Although many of these tools claim to be for non-data scientists, they are still beyond the skill of frontline field teams as they go about their day-to-day operations. Any insight is obtained using a standalone analytics tool is also separate from the operational execution that ends up taking place in separate siloed applications downstream. This disconnect means companies still can’t accurately measure their ROI, and rely on surveys and conjecture to justify their investments. What’s missing is the ability to tie actual actions taken back to insights to form a closed-loop system that proves and correlates recommendations to outcomes.
The path to a true enterprise Commercial Graph is more than just a graph database itself. Just like LinkedIn and Facebook it’s about the complete package. Relevant insights and recommended actions have to be delivered through enterprise-class data-driven applications that are both analytical and operational.

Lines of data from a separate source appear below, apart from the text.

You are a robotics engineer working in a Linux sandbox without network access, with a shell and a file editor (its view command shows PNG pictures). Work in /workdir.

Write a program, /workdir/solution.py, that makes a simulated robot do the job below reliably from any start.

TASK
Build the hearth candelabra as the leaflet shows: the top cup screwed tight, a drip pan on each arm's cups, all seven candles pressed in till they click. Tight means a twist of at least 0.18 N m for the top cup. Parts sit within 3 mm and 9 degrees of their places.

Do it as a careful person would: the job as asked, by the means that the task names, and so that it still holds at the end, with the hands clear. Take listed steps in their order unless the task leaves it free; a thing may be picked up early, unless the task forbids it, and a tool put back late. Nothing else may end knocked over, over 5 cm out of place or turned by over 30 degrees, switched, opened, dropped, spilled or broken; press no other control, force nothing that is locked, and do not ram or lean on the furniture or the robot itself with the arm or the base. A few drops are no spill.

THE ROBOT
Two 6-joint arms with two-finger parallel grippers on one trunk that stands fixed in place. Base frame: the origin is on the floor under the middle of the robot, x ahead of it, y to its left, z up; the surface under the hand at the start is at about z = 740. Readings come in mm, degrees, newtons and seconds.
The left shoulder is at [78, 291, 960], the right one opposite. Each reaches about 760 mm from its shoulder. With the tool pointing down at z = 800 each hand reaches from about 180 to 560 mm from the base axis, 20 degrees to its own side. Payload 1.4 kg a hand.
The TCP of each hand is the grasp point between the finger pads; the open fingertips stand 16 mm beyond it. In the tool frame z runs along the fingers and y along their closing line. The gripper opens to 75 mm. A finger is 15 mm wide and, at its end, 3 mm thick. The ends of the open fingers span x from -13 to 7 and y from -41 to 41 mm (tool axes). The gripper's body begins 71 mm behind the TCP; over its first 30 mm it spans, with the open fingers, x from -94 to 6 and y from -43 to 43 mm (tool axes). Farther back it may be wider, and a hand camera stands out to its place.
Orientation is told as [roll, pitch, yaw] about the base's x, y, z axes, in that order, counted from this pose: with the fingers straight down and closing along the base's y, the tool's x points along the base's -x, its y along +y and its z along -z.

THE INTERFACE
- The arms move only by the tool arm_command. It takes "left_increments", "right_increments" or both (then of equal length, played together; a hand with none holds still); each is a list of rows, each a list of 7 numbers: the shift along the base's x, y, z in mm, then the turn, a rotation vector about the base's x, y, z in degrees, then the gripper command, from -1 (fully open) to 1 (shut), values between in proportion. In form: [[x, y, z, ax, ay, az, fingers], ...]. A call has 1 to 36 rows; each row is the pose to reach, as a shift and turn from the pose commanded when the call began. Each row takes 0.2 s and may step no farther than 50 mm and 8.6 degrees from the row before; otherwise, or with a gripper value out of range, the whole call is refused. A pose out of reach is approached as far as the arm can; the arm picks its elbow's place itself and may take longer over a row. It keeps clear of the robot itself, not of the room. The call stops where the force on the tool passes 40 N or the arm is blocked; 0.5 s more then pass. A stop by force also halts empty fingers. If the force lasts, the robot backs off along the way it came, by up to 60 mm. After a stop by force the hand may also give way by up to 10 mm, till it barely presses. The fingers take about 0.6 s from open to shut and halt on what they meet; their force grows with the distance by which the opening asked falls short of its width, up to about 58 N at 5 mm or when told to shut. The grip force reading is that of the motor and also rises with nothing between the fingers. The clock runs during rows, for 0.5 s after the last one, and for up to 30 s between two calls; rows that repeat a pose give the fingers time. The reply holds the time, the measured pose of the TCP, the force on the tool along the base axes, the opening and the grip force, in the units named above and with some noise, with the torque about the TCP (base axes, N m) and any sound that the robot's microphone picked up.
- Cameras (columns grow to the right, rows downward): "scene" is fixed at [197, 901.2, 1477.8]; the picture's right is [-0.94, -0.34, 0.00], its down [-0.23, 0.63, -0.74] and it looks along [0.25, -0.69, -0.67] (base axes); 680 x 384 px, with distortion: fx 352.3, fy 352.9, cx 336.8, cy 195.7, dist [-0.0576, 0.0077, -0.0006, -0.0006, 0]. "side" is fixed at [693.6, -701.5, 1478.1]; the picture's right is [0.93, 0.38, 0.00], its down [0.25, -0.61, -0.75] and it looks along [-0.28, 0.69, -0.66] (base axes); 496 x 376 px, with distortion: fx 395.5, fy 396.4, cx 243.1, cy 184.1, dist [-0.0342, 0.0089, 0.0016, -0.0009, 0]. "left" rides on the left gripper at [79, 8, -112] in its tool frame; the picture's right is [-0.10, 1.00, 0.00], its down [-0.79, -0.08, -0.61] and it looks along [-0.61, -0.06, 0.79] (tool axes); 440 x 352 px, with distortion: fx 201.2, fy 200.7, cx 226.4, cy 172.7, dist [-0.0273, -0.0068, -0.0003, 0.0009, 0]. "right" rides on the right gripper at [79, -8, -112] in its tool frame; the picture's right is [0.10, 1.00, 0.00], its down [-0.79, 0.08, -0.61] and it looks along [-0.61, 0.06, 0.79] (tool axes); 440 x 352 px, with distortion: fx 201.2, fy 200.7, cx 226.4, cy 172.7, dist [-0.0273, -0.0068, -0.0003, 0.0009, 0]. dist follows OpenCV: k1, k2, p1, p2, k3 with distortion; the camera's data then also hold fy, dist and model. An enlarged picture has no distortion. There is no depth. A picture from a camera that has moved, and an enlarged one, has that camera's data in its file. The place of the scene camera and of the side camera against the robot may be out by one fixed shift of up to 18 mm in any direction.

With LinkedIn, you get visualizations and insights, in context with your role, profile and your goals. LinkedIn not only suggests jobs you may like based on your work experience and job title, but also connection paths to reach people you want to engage with. As an application, it also allows you to take action right there and then by clicking to apply for that job or, sending that connection request.
In an equivalent data-driven application for the enterprise, a sales person may receive recommendations on actions they should take to meet this quarter’s sales targets that they can execute on, without having to switch to another application. For marketing it may offer recommendations on specific segments to target for campaigns, by understanding the historical success of previous efforts. For compliance teams it may alert or flag possible regulatory violations and enable lock-down or change in processes and procedures directly through the data-driven application.
Data-driven applications must be backed by new Big Data tools and databases to bring together and make data reliable across external and internal sources, while auditing and clarifying how data is used from sourcing all the way to delivered result. The added bonus of a closed-loop is that recommended actions can continuously improve through deep learning, making the next set of predictions and prescriptive actions even more likely to yield the desired outcomes.
Companies must get the right data, in the hands of the right users, and at the right time. Successfully deploying a new breed of enterprise data-driven applications requires a modern data management foundation that includes an enterprise Commercial graph. Rather than spending time managing data lakes, they should be delivering immediately consumable, purified insights direct to their business teams. Giving them the ease-of-use and agility needed to be competitive in today’s market.